Esta é a 10ª história sobre o cangaço do livro “No tempo de Lampião”, de Leonardo Mota, no próximo domingo, conclui-se a série.

Saiba mais sobre Leonardo Mota e as hisórias que venho publicando:

O príncipe; Para tirar a raça; O castiçal; Quem escreveu a patente de Lampião;
A morte do Jararaca; O troféu; Brincadeira de Homem;
A prisão de Antônio Silvino; Um precursor de Lampião.

O texto que se segue mostra que mestre Leota, mesmo considerando Lampião um bandoleiros – não um “bandido social” – não compactuava com as arbitrariedade da polícia que lhe dava perseguição e nem lhe aliviava cíticas aos agentes do governo.

Fique com:

Lampião e seus perseguidores

Enrolei o meu cigarro de palha e pedi ao fazendeiro em cuja casa me hospedara me dissesse o que pensava das polícias que dão combate aos cangaceiros. Ele entupiu as ventas com uma pitada de “torrado” rescendente a cumaru, limpou o bigodão com a manga da camisa, aprumou-se na tripeça e não tardou em me dizer:

– Quero mais ante me ver neste ôco de mundo, às volta com bandido que com soldado de poliça. Me creia que os mata-cachorro, quando sai da capital, vem com o pensamento fixe em que todo matuto protege cangaceiro. Querem, por fina força, que a gente descubra o roteiro dos criminosos. Se o freguês diz que ignora, apanha pra descobrir; se descobre, também apanha, porque é sinal que, conhecendo, protege quem eles caçam. Não tem pronde correr: ninguém escapa…

– E os bandoleiros?

– Abém, esses estão no seu papel. Assim mesmo, tem vez que a questão é se saber tirar eles com jeito. A não ser um ou outro cabra desalmado, eles só fazem mal a nós quando andam aperreados pela poliça, quando desconfiam que se deu notiça deles à tropa do Governo, ou quando, precisando de dinheiro, sabem que o sabagante tem em casa, mas não dá porque não quer.

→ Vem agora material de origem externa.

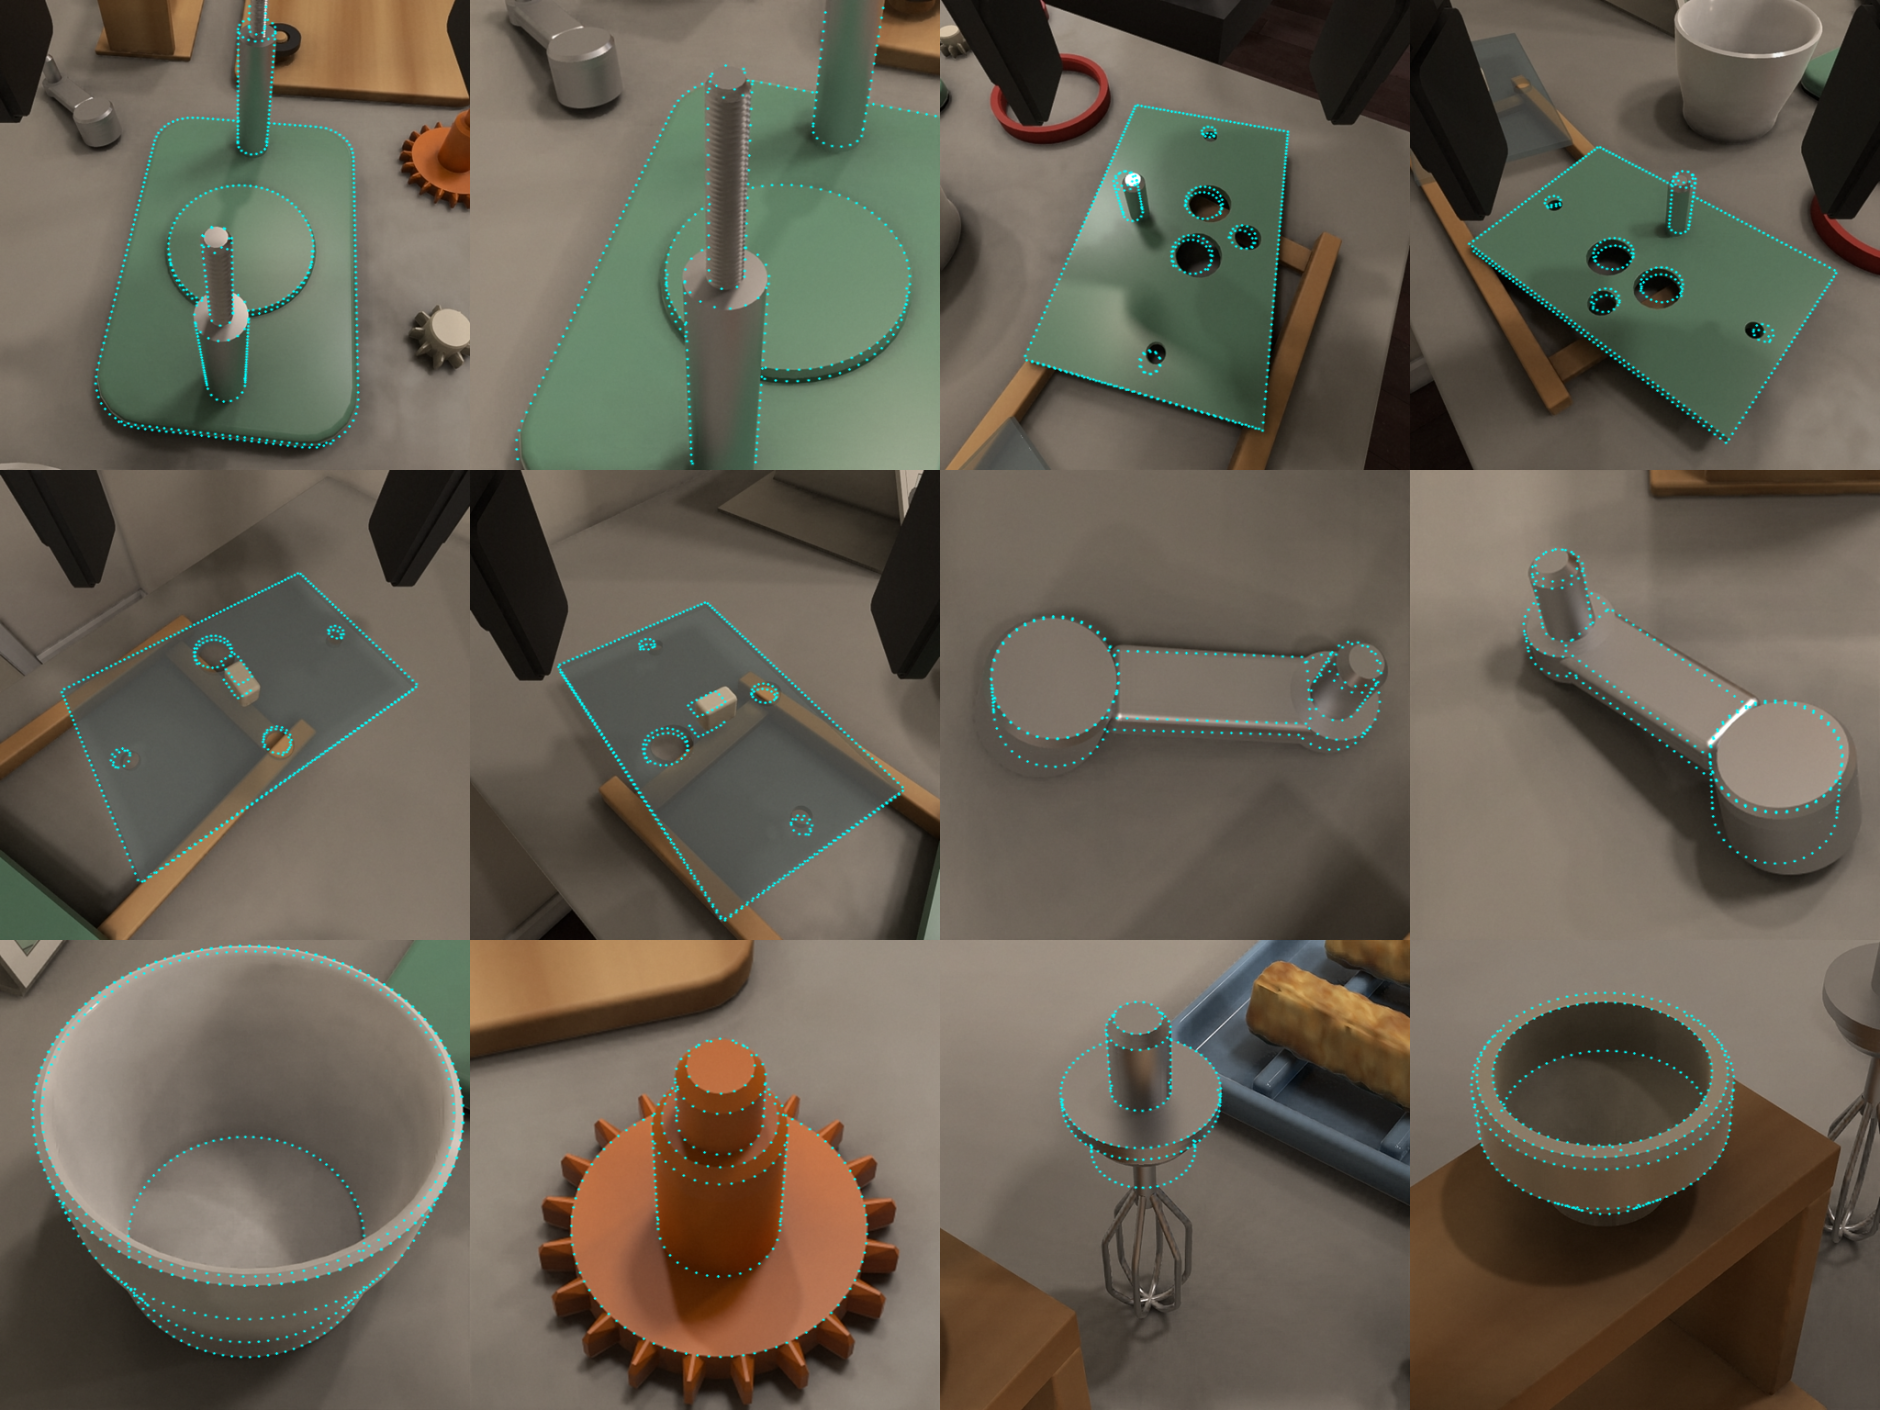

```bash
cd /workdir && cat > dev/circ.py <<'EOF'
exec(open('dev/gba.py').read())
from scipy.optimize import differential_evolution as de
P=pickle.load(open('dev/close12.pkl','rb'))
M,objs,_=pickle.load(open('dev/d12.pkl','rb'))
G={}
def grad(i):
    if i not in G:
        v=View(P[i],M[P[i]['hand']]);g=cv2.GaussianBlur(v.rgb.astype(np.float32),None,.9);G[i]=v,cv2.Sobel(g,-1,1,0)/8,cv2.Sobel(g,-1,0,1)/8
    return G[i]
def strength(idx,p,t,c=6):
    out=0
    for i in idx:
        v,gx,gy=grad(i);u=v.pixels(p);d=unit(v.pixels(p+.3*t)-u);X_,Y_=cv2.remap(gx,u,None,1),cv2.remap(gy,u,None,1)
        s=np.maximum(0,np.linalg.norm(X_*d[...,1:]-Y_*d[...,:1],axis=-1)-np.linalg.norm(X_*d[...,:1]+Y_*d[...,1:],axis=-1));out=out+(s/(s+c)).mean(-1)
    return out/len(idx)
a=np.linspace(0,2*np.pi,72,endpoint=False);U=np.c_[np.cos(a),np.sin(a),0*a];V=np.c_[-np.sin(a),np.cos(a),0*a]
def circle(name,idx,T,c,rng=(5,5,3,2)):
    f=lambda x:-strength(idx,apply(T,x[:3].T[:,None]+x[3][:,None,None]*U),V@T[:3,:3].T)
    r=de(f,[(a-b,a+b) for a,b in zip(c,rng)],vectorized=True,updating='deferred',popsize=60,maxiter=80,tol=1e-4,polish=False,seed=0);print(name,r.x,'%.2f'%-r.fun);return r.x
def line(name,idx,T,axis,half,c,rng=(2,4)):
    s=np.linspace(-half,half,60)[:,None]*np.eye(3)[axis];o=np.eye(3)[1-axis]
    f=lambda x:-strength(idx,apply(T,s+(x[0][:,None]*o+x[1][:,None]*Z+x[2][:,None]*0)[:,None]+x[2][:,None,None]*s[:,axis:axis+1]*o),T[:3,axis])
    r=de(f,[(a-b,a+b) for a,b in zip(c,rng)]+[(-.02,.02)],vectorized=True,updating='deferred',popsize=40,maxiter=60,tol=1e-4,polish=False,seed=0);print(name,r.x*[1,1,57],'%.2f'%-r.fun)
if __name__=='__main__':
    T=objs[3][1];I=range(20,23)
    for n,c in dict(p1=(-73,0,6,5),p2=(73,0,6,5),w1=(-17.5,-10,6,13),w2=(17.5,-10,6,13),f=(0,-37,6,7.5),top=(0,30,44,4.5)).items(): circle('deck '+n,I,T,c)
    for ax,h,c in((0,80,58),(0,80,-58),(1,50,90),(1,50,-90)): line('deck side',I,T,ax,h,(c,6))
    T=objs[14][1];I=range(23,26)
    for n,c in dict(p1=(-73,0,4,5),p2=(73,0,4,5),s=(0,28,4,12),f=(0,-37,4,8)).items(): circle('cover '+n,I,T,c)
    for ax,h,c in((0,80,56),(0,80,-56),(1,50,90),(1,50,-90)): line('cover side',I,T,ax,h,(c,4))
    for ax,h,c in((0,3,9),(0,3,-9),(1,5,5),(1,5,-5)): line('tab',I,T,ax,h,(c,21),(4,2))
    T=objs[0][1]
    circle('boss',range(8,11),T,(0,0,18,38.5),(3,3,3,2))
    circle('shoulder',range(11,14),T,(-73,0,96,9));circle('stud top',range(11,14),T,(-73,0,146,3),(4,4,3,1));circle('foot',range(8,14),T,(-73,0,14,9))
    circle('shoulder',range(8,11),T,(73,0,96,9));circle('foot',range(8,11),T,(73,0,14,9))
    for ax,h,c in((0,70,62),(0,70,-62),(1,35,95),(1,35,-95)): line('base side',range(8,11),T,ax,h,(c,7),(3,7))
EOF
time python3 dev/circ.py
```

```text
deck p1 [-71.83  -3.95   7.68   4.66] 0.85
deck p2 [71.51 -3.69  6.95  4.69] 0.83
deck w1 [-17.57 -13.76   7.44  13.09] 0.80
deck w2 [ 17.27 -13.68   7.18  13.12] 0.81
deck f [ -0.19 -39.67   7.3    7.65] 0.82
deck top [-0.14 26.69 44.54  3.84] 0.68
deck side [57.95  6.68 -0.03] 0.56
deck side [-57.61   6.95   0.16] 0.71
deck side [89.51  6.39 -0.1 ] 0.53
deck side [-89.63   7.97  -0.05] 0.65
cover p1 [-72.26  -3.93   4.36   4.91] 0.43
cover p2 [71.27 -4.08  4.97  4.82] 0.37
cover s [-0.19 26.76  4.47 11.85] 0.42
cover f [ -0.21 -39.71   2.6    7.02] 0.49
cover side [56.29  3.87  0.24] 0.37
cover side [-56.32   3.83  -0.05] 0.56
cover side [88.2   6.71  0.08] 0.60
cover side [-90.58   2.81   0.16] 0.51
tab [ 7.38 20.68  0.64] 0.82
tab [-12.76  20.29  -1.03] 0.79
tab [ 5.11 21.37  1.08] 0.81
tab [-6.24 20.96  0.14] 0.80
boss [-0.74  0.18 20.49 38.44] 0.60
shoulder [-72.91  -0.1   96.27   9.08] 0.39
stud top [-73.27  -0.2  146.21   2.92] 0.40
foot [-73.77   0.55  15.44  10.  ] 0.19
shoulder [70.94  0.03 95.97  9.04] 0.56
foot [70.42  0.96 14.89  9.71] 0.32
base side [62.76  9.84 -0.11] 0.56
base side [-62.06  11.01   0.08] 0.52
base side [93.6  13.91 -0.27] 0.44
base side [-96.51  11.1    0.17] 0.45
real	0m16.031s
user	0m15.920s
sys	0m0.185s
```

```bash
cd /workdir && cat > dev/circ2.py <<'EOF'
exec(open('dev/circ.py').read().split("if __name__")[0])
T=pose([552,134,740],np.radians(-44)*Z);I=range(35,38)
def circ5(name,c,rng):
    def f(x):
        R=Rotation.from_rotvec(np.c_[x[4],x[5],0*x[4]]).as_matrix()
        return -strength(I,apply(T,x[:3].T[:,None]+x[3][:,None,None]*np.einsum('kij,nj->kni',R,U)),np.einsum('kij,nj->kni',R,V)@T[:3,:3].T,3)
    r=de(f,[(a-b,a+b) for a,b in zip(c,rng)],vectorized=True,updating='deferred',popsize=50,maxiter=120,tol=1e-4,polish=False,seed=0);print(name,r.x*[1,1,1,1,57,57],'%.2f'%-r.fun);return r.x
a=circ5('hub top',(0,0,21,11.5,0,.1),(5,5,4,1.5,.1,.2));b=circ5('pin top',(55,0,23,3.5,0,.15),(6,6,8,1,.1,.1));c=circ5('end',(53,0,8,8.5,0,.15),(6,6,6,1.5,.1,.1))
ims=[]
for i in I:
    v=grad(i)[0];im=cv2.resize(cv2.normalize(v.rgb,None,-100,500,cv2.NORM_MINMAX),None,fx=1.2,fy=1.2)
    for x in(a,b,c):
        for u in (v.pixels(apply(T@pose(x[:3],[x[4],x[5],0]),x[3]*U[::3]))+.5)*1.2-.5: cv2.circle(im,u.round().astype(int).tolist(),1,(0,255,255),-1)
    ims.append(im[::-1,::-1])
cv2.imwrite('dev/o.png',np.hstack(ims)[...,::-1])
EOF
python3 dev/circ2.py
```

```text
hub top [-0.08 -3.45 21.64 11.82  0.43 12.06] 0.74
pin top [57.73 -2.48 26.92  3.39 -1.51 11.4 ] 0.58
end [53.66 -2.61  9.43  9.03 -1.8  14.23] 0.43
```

– Admiro-me de o Sr. falar assim: tenho sabido e apurado tanta crueldade de Lampião…

– Sim, me entenda: eu falo do tempo de Antônio Silvino, Luís Padre, Sebastião Pereira e outros, pois esse tal de Virgolino, com a graça de Maria Santíssima, nunca me apareceu aqui, não. Vejo se dizer que esse Lampião é um satanás de perverso…

– Mas, se os policiais cometem absurdos, por que os senhores não os denunciam às autoridades?

– Só se se fosse maluco! Ter questão com soldado é ter questão co Gunverno e ter questão co Gunverno é não ter amor à vida. Um Tenente no sertão manda mais que um Juiz de Direito. Se dependesse de mim, o Gunverno não mandava força pro interior. A gente ficava só com os cangacero, era só uma desgraça, em vez de duas. Quer que lhe seja franco? Muito desprepósto, muito abissurdo que se cuida, por aí afora, que foi feito por cangacêro, uma óva: foi, mas foi pela poliça!

– Por que, neste caso, os senhores não tratam de restabelecer a verdade?

– Está doido? A gente se cala, porque não vê que é muito mais fative a poliça se vingar que os bandidos? Cangacêro não lê jornal e, quando enfia o pé na apragata e bota a espingarda na cacunda não é pra dar satisfação de seus ato a ninguém. Com a gente do Gunverno já não é assim, o negócio fia mais fino. Me lembro como se fosse hoje: Luís Padre e Zé Danta se danavam toda vez que sabiam que estavam botando pra eles safadeza de soldado. Se danavam e tratavam de não gozar fama sem proveito. Meu senhor, escreva o que lhe digo: só depois que essa história de perseguir criminoso se tornou uma pechincha, um negoção da China, foi que os cangacêro deram pra pegar no alêio. Eles só róbam porque se não robarem, a poliça róba e diz que foi eles.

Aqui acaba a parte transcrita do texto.